Publication date: February 9, 2016


"Neugeboren has never been better than in this lush, joyful novel—as erotic and mysterious as The Song of Songs, and as clear as a heavyweight champion's punch in the gut. I loved it."
--ROBERT LIPSYTE, author of An Accidental Sportswriter

"Max Baer and the Star of David is a strange and strangely beautiful tale that conjures up a golden era of boxing in the way A. J. Liebling did in The Sweet Science. I was enchanted from start to finish, and when I closed the book I thought 'Damn, this dude can write!'"
--GARY SHTEYNGART, author of Little Failure: A Memoir

"This lively, high-spirited novel is an irresistible tribute to the sweet science, and a thrillingly jaunty evocation of an almost forgotten era. Neugeboren has, as always, the gift of creating vivid characters and the imagination to put them through delicious travails."
--PHILLIP LOPATE, author of Portrait Inside My Head

"One of the most accomplished and original writers of our time, Jay Neugeboren has now outdone even himself. With its larger-than-life characters who are all too human, Max Baer and the Star of David is a powerful and starkly gritty literary page-turner. Sorry, but I can't resist--this novel is a total knockout."
--BINNIE KIRSCHENBAUM, author of Hester Among the Ruins

"Max Baer and The Star of David reside at the rough, mysterious edge between history and myth. The book will bewitch readers with its own powerful song and haunting love story, filled with regret and a deep rage against America's racial sins, past and present."
--JEROME CHARYN, author of I Am Abraham

When Jay Neugeboren's first novel, Big Man, was published, James Michener called it "as good a sports novel as has ever been written." Now, nearly a half-century later, Neugeboren is publishing MAX BAER AND THE STAR OF DAVID (Mandel Vilar Press Trade Paperback Original; February 9, 2016), his 22nd book--a remarkable novel that is centered on the life of the world heavyweight champion Max Baer. In 1933, Baer--who was one-quarter Jewish and wore a Star of David on his boxing trunks--won the greatest fight of his career, defeating Nazi Germany's heavyweight champion, Max Schmeling, before a crowd of 60,000 fans at Yankee Stadium. A year later, he earned the heavyweight title, defeating Primo Carnera in front of 50,000 fans at Madison Square Garden Bowl. Baer was a flashy performer and showman who entertained America during the Great Depression. At the height of his fame, he starred in more than a dozen movies, played the vaudeville circuits, and was romantically involved with innumerable actresses, starlets, show girls, and socialites.
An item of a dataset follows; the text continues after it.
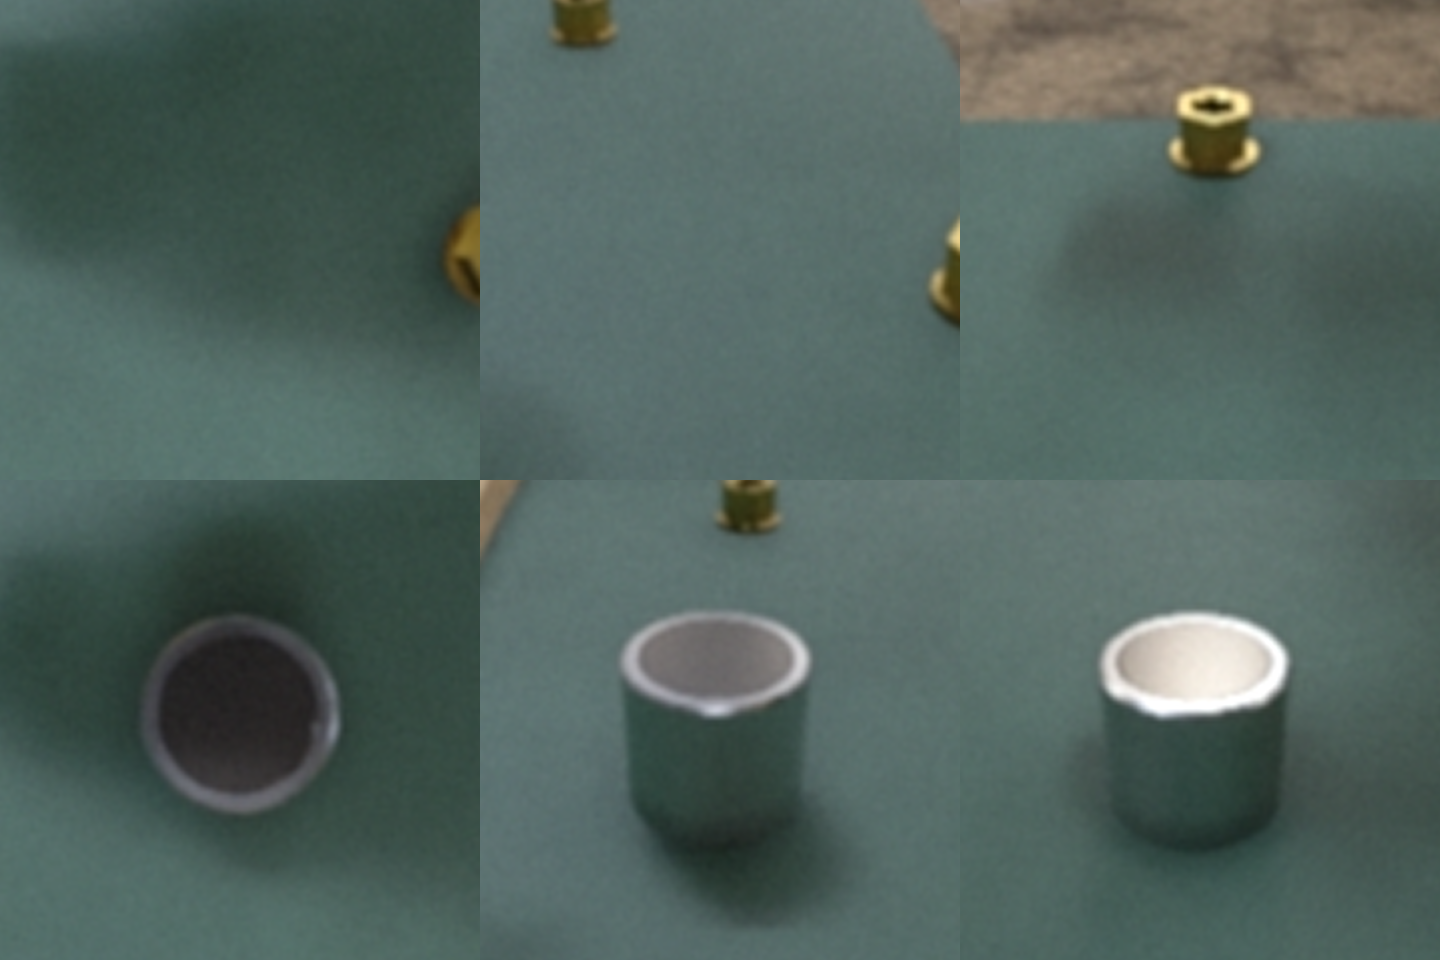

As E. L. Doctorow did in Ragtime, in MAX BAER AND THE STAR OF DAVID Neugeboren has created fictional characters who interact with this real historical character. At the heart of this novel are two mysterious and memorable fictional creations, Max Baer's intimate companions, Horace and Joleen Littlejohn, who present themselves to the world as husband and wife but are, in fact, brother and sister. They become best friends and sometime lovers to Max in this story about the world of boxing, and about Max's life in and out of the ring. The narrator is Horace, and Neugeboren has given him a distinctive and compelling voice in what is, among other things, a strange and affecting interracial love story like no other, where love and violence lie down beside one another in astonishing and surprising ways.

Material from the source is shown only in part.